From: Mikulas Patocka <mpatocka@redhat.com>
To: Christopher Lameter <cl@linux.com>
Cc: Matthew Wilcox <willy@infradead.org>,
Pekka Enberg <penberg@kernel.org>,
David Rientjes <rientjes@google.com>,
Joonsoo Kim <iamjoonsoo.kim@lge.com>,
Andrew Morton <akpm@linux-foundation.org>,
linux-mm@kvack.org, dm-devel@redhat.com,
Mike Snitzer <msnitzer@redhat.com>
Subject: Re: [PATCH] slab: introduce the flag SLAB_MINIMIZE_WASTE
Date: Wed, 21 Mar 2018 16:37:08 -0400 (EDT) [thread overview]
Message-ID: <alpine.LRH.2.02.1803211613010.28365@file01.intranet.prod.int.rdu2.redhat.com> (raw)
In-Reply-To: <alpine.DEB.2.20.1803211508560.17257@nuc-kabylake>
On Wed, 21 Mar 2018, Christopher Lameter wrote:
> On Wed, 21 Mar 2018, Mikulas Patocka wrote:
>
> > For example, if someone creates a slab cache with the flag SLAB_CACHE_DMA,
> > and he allocates an object from this cache and this allocation races with
> > the user writing to /sys/kernel/slab/cache/order - then the allocator can
> > for a small period of time see "s->allocflags == 0" and allocate a non-DMA
> > page. That is a bug.
>
> True we need to fix that:
>
> Subject: Avoid potentially visible allocflags without all flags set
>
> During slab size recalculation s->allocflags may be temporarily set
> to 0 and thus the flags may not be set which may result in the wrong
> flags being passed.

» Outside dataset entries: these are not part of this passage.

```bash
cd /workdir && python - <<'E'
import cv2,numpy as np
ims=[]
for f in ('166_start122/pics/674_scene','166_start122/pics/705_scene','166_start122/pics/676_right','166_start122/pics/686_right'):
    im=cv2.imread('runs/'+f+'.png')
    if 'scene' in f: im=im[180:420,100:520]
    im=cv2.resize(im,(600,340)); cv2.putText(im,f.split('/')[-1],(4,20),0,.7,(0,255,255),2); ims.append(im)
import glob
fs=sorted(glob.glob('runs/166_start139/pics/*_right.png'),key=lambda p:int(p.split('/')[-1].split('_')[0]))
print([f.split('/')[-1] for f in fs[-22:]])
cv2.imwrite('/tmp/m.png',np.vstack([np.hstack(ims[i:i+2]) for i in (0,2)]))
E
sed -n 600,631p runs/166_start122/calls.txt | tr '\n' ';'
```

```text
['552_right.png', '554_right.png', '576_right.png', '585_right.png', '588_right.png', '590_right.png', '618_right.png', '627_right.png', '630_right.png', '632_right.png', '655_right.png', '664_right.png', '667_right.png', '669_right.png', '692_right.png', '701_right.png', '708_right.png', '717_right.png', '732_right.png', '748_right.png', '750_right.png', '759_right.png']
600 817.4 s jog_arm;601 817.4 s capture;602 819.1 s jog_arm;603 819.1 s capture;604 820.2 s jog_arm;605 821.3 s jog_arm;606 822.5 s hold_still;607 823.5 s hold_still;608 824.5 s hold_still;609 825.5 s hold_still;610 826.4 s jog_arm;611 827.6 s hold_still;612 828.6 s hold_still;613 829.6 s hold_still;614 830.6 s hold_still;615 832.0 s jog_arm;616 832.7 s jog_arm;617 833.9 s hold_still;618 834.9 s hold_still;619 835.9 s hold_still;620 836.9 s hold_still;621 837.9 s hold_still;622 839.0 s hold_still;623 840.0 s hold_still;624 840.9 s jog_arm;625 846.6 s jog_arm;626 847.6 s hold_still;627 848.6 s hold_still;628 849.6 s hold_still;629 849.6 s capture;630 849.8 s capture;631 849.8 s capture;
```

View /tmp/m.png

Slab size calculation happens in two cases:
>
> 1. When a slab is created (which is safe since we cannot have
> concurrent allocations)
>
> 2. When the slab order is changed via /sysfs.
>
> Signed-off-by: Christoph Lameter <cl@linux.com>
>
>
> Index: linux/mm/slub.c
> ===================================================================
> --- linux.orig/mm/slub.c
> +++ linux/mm/slub.c
> @@ -3457,6 +3457,7 @@ static void set_cpu_partial(struct kmem_
> static int calculate_sizes(struct kmem_cache *s, int forced_order)
> {
> slab_flags_t flags = s->flags;
> + gfp_t allocflags;
> size_t size = s->object_size;
> int order;
>
> @@ -3551,16 +3552,17 @@ static int calculate_sizes(struct kmem_c
> if (order < 0)
> return 0;
>
> - s->allocflags = 0;
> + allocflags = 0;
> if (order)
> - s->allocflags |= __GFP_COMP;
> + allocflags |= __GFP_COMP;
>
> if (s->flags & SLAB_CACHE_DMA)
> - s->allocflags |= GFP_DMA;
> + allocflags |= GFP_DMA;
>
> if (s->flags & SLAB_RECLAIM_ACCOUNT)
> - s->allocflags |= __GFP_RECLAIMABLE;
> + allocflags |= __GFP_RECLAIMABLE;
>
> + s->allocflags = allocflags;
I'd also use "WRITE_ONCE(s->allocflags, allocflags)" here and when writing
s->oo and s->min to avoid some possible compiler misoptimizations.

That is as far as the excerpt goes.